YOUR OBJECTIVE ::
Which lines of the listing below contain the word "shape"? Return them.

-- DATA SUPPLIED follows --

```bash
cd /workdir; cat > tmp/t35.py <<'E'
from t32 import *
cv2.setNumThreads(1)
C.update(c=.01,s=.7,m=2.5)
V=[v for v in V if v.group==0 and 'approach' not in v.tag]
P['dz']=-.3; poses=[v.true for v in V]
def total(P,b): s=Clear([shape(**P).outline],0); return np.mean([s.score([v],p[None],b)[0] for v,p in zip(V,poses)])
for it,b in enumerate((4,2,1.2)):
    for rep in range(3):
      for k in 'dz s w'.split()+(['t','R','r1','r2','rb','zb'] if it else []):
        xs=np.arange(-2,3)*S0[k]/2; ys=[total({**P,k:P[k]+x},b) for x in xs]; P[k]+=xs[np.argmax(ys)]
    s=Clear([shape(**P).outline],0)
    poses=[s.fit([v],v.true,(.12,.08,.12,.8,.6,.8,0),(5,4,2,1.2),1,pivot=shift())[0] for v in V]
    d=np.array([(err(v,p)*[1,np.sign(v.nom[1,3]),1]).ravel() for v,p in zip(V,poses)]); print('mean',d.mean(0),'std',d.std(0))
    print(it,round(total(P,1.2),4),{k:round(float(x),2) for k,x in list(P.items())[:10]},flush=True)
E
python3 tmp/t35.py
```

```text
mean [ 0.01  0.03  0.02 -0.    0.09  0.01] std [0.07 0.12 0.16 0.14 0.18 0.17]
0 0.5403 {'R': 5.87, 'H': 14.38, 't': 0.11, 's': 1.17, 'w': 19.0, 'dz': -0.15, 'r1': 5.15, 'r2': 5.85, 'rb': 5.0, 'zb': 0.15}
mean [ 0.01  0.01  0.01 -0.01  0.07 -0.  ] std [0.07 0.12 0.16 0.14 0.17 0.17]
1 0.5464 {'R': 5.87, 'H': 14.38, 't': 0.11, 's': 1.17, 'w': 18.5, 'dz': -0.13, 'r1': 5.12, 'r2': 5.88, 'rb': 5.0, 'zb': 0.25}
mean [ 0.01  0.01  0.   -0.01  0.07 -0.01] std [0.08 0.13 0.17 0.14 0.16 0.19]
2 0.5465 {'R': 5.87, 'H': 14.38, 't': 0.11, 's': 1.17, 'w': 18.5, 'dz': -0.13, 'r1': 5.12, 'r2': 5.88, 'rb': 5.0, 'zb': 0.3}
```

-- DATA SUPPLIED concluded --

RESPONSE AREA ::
def total(P,b): s=Clear([shape(**P).outline],0); return np.mean([s.score([v],p[None],b)[0] for v,p in zip(V,poses)])
    s=Clear([shape(**P).outline],0)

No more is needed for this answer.